Reveló que fue enganchada a través de Facebook, por una supuesta compañía que le ofreció vender artículos de belleza y bisutería. No le pidieron dinero ni nada a cambio por el producto, sólo le dijeron que debía venir a recoger el producto aquí, a unas oficinas ubicadas en la alcaldía Miguel Hidalgo; ella llegó con su hija de dos años en brazos y ahí la capturaron.

En la carpeta de investigación que se inició por el delito de privación ilegal de la libertad, se lee que a la mujer en un principio la drogaron y así abusaron de ella; al recobrar el conocimiento le dijeron que sería forzada a trabajos sexuales, se negó, por lo que la golpearon y le recordaron que ellos tenían a su hija de dos años en su poder, así fue como la amagaron.

La víctima reveló que los proxenetas le pagaron los boletos de autobús, por lo que pensó que se trataba de una empresa seria. Detalló que las oficinas a las que llegó estaban en un edifico cerca de la avenida Reforma, de ahí le dijeron que tenían que ir por el producto a unas bodegas, ella sólo recuerda que estaba cerca de las oficinas centrales de la alcaldía Cuauhtémoc.

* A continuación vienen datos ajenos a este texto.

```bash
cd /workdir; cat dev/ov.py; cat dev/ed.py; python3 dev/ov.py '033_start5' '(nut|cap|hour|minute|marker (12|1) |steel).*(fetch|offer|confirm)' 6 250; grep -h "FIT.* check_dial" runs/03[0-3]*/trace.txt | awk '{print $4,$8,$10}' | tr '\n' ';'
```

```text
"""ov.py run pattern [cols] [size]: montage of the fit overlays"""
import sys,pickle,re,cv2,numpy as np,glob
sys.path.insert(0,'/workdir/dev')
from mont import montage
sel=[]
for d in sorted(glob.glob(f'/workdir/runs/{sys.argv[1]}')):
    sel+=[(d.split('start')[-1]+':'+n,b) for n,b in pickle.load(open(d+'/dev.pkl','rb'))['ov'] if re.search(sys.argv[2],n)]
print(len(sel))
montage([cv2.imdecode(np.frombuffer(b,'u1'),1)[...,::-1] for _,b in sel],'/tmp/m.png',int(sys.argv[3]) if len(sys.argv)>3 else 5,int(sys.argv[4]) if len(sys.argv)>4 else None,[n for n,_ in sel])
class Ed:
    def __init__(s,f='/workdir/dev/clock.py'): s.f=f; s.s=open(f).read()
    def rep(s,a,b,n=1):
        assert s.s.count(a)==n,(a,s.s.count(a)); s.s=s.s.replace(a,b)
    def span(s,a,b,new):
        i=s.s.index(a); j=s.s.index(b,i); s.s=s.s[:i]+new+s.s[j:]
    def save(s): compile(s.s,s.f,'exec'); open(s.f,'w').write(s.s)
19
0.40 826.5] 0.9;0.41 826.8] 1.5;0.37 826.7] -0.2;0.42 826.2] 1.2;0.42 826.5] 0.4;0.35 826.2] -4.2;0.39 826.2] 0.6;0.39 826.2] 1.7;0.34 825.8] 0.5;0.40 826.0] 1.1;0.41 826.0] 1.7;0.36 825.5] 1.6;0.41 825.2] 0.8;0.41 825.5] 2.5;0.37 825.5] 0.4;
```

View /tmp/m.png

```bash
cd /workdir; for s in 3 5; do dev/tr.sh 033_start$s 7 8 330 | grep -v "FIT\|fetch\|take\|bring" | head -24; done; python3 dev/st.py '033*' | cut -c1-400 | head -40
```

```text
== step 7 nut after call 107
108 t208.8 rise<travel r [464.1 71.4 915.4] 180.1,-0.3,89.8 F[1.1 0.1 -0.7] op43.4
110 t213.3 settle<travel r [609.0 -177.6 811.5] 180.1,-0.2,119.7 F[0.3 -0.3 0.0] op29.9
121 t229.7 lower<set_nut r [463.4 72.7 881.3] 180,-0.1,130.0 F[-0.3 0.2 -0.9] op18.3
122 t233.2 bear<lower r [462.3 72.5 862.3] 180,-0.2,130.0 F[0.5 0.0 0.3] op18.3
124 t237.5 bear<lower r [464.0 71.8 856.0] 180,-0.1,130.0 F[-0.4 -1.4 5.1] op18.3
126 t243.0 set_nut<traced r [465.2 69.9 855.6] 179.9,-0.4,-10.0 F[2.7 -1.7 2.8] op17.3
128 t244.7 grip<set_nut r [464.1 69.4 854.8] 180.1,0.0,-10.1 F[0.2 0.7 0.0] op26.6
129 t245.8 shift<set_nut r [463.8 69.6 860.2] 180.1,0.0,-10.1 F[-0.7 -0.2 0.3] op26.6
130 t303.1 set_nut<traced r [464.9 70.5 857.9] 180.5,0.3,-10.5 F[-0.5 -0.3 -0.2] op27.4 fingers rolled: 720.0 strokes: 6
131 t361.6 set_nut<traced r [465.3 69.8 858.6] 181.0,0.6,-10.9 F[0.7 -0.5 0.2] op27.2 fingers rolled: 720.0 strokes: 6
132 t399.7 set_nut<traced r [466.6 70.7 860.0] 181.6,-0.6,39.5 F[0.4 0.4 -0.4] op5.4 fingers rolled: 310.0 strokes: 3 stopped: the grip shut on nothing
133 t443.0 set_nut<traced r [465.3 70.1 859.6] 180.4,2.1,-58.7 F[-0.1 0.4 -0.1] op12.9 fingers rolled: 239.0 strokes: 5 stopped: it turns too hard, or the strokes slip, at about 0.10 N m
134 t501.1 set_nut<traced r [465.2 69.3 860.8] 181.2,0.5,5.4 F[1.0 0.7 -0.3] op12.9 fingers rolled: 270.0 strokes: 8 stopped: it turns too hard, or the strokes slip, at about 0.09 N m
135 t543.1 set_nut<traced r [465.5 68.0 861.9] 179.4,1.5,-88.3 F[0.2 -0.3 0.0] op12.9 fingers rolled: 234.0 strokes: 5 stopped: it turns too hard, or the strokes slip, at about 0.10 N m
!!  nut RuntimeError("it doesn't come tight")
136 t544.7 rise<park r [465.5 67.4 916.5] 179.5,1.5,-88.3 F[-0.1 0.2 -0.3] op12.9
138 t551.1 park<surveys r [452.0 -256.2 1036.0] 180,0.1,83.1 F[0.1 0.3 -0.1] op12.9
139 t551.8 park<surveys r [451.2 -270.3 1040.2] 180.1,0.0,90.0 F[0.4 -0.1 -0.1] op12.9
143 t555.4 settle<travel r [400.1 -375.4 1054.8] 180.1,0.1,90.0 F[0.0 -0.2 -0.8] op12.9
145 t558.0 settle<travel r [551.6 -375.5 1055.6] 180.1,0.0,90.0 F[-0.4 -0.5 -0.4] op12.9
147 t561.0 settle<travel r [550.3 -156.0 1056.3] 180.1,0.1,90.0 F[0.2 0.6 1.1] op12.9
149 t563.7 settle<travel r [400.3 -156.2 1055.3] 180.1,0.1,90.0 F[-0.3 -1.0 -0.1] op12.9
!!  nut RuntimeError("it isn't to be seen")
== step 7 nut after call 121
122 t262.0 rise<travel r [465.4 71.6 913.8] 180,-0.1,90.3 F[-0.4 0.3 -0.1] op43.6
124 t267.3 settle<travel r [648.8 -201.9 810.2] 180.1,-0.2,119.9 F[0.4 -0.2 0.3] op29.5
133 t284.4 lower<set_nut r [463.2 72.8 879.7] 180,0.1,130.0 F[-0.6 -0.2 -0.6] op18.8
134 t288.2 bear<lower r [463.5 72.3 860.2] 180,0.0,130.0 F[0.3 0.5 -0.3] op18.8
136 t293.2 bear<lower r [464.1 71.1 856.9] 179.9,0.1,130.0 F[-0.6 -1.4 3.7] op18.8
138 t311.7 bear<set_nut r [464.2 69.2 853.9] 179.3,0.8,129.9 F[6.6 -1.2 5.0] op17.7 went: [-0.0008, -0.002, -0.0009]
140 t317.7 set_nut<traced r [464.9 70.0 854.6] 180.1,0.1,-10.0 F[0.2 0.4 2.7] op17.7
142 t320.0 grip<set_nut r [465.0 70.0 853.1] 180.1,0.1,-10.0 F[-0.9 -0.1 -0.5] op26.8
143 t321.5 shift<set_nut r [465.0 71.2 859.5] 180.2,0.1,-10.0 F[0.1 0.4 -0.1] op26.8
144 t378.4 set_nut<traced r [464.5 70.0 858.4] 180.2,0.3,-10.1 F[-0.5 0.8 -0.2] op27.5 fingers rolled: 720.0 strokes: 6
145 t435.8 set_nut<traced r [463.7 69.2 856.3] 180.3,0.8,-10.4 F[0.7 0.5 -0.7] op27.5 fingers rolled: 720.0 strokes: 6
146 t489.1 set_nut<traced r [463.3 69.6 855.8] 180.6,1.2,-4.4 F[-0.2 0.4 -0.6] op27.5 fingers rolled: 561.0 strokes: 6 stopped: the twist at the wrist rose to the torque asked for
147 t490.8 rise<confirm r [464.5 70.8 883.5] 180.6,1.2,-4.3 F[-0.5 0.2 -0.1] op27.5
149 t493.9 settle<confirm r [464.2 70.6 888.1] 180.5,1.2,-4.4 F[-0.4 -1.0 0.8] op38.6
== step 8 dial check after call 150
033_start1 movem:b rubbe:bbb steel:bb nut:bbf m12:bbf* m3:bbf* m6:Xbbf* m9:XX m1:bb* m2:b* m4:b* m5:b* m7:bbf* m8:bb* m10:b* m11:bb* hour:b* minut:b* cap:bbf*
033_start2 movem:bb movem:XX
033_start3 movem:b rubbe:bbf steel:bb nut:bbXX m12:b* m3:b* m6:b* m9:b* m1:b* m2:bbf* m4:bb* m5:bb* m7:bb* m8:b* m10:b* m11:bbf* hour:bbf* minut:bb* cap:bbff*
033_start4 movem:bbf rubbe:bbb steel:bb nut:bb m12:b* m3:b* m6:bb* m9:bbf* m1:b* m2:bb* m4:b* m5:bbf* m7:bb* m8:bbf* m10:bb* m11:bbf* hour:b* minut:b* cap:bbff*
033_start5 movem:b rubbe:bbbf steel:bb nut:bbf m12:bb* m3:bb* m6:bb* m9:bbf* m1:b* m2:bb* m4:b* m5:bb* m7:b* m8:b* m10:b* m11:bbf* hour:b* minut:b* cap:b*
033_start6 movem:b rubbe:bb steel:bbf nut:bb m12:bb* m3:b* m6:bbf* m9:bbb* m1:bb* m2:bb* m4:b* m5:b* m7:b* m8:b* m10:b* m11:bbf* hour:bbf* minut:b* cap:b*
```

El lugar, narró, era una suerte de vecindad, donde después de ofrecerle agua y despertar empezó su martirio. Detalló que gritó y peleó con sus captores, pero nadie la ayudó; así, drogada e inconsciente, la mantuvieron por varias horas, luego, recordó, atendió a más de 10 clientes en un día y el número creció conforme la dejaban salir a las calles, siempre vigilada y resguardada por otras mujeres que la llevaban a un motel de Buenavista, donde la prostituían. Durante ese tiempo no comió ni vio a su hija.

Sus captores la dejaron a su suerte en el Hospital Gregorio Salas, donde reveló lo sucedido a una trabajadora social y fue entonces que se solicitó la intervención de las autoridades de investigación.